Block’s sentiments were echoed by his UN colleague Jonathan Tepperman. “It was clear,” he said,

that [Abram] had had this incredible drive and this incredible work ethic. And had an amazing ability to push himself. But he didn’t talk about it in terms of personal ambition. He talked about it in terms of fighting the fight. That’s the story we would tell each other all the time, that the job we were in was fighting for principle. It was never defined in specific language, but it was certainly defending Israel at the United Nations, exposing the real and serious flaws of the United Nations, defending Israel from its enemies more broadly, championing the Jewish people.33

And his energy level was extraordinary. His archives overflow with boxes and boxes of correspondence. He stayed in touch with everyone from his past and reached out to others he was cultivating for the future: fellow members of the numerous organizations on whose boards he sat and for which he raised money, including Cardozo Law School, the United Negro College Fund, Morehouse University, the Jewish Theological Seminary, and many others; editors and television executives he wanted to write and speak for; old friends he helped by sending their children’s resumes to people he knew in academia; and associates past and present from whom he was eager to get their reactions to articles he had just written, speeches he had just delivered, and books he had just read.

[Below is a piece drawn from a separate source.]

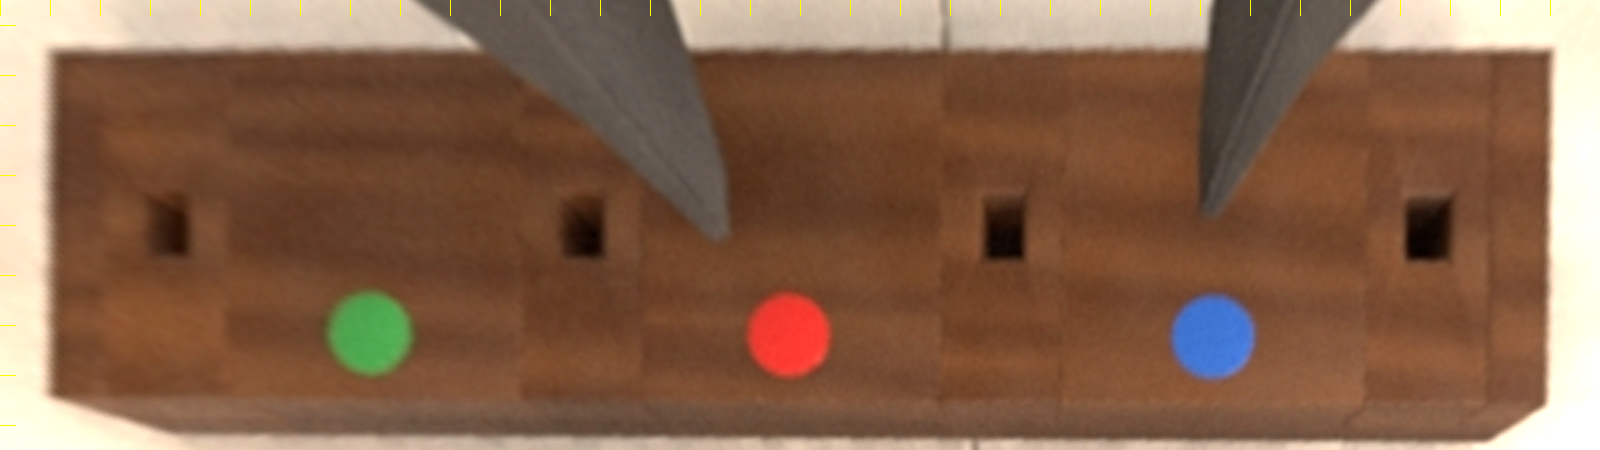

Reflecting on Abram’s life, Vernon Jordan, who had many sharp disagreements with him in his later years, remarked, “If I were assessing his life, I’d say Morris was a great man who made a great difference. He was a civil rights lawyer, a civil rights leader, and my view is that this is how he ought to be remembered.”34 That sentiment was echoed by John Lewis: “Morris was just one of these individuals that you had to know if you wanted to get something accomplished. Check with Morris Abram. He was a pillar. He was always just so caring. And it was delightful to be in his presence.”35

Asked what had attracted her to him, Bruna Molina replied, “He was, how should I put this, a straightforward person, with human qualities, very warm as a person, and interesting. He brought all his family to my home, so I would meet them to make sure this was a serious relationship. And he took me to the States to visit Fitzgerald, the place where he was born.”36

Recalling his battle with leukemia, when he had to face his mortality, Abram told a reporter that “you live on in the acts you do, in the attitudes you transmit.”37 He would be pleased to learn that those who knew him best are grateful for the rich legacy he left behind.